Действительно, что может быть иррациональнее и вместе с тем ближе к сущности вещей, чем запахи? Кто из нас - на углу улицы в незнакомом городе - не испытывал при мгновенном, и вот уже исчезнувшем, дуновении близость громадного, цельного, совершенно сохранившегося где-то, нашего личного прошлого, готового тут же открыться опытному нюхателю? В этом смысле художник-писатель совмещает в себе и охотника и охотничью собаку, Когда же, решив стать проповедником, ясновидцем, медиумом, Гоголь тем самым не то заспал, не то удавил в себе художника, он потерял и нюх, как Ковалев лишился носа.
Гоголь был странен во всем; но странность и есть основная черта гения. Только здоровую посредственность принимает благодарный читатель за мудрого старого друга, так славно излагающего и развивающего собственные, читательские, мысли о жизни. Великая литература всегда на краю иррационального. "Гамлет" - это дикий сон гениального школяра-неврастеника. Гоголевская "Шинель" - рваная рана, черная дыра в тусклой ткани повседневности. Поверхностный читатель примет ее за фарс; читатель "с запросами" скажет, что автор бичует то-то и то-то; но, по-настоящему, рассказ написан для читателя творческого, одаренного особым читательским вдохновением. Пушкин в зрелой "Песне" Вальсингама, в сне Татьяны или даже в заревой своей "Вольности", Толстой в страшных видениях Карениной и Вронского и в бреду Ивана Ильича, Чехов в гениальном своем "Овраге" каждый из них мог похвалиться проблесками сверхрассудочного прозрения.
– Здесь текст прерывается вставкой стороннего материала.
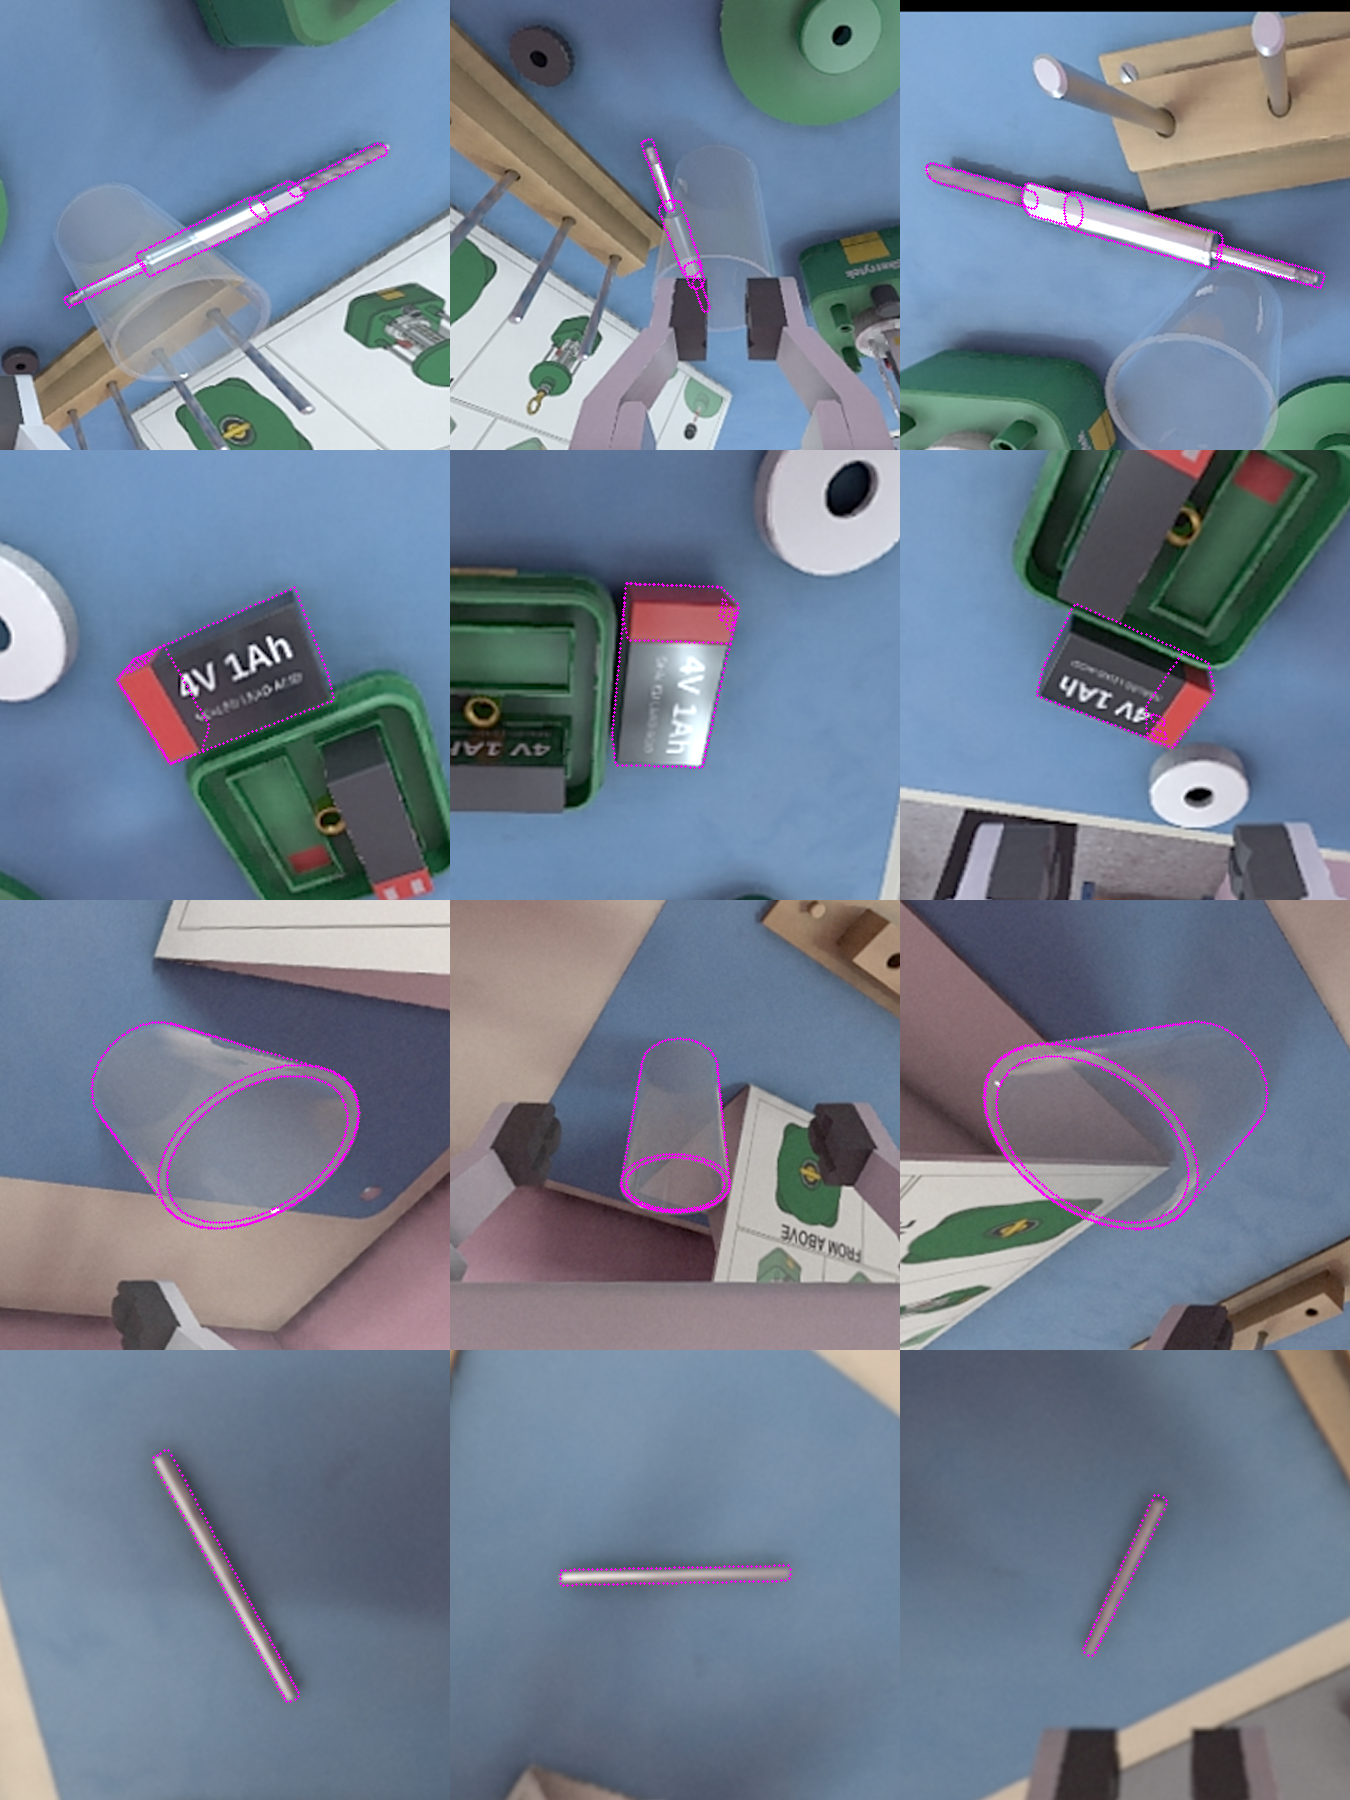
Но у Гоголя иррациональное в самой основе искусства, и как только он пытается ограничить себя литературными правилами, обуздать логикой вдохновенье, самые истоки этого вдохновенья неизбежно мутятся. Когда же, как в "Шинели", он дает волю бредовой сущности своего гения, он становится одним из трех-четырех величайших русских беллетристов.
Есть разные способы раскрепощать житейскую логику; каждый большой писатель делает это по-своему. Прием Гоголя двоякий: он состоит из неожиданных взрывов и промежуточной трусцы. Под самыми нашими ногами вдруг распахивается до того не замеченный люк, или высоко взносит нас риторический вихрь, только для того, чтобы уронить в следующий по пути люк. Любимицей Гоголя была муза абсурда, муза нелепости. Смешное - лишь один завиток нелепости, ибо в абсурдном столько же оттенков, сколько в трагическом: в него-то, на последнем пределе спектра, и переходит гоголевская призматическая нелепица. Заметим, что вопрос не в том, ставит или не ставит Гоголь своих героев в нелепое положение: нельзя поставить в нелепое положение тех, кто и так живет в мире нелепицы. Контраст состоит в другом. Акакий Акакиевич трогателен и трагичен, и только по этому, вторичному, признаку он выделяется с пронзительной, своеродной нелепостью на фоне общей повседневной нелепости мира "Шинели" - из которого, впрочем, он произошел, без которого не мог бы существовать.
Этот фон сам по себе неровен и дыряв. Материя совпадает с манерой, сложность жизни - со слогом автора. Там и сям, в самом невинном на вид абзаце, иное простецкое, подсобное слово, какое-нибудь "даже" или "почти", поставлено таким манером, оказывается в такой нездоровой семантической среде, в таком противоречивом контексте, что невинный абзац тут же взрывается (исподтишка, беззвучно, как далекая бомба в прежнем, немом, кинематографе). А то еще гоголевский говорок вдруг потопляет пена пышной поэзии, или даже волна какого-то почти библейского красноречия, которая, покипев, разрешается самым плоским, нарочито вялым аккордом, и все опять обращается в то бормотание, которым Гоголь, как всякий опытный фокусник, прикрывает обман, передержку, мгновенную отвратительную метаморфозу.
Кроткий Акакий представляет собой в этом нелепом мире и сокровенную сущность его, и вместе с тем патетическую попытку преодоления абсурда. Прорехи в словесной ткани соответствуют прорывам в самой жизни; чиновный, серый, студеный Петербург прерывается вдруг не просто большой черной площадью, а какой-то шаманской бездной.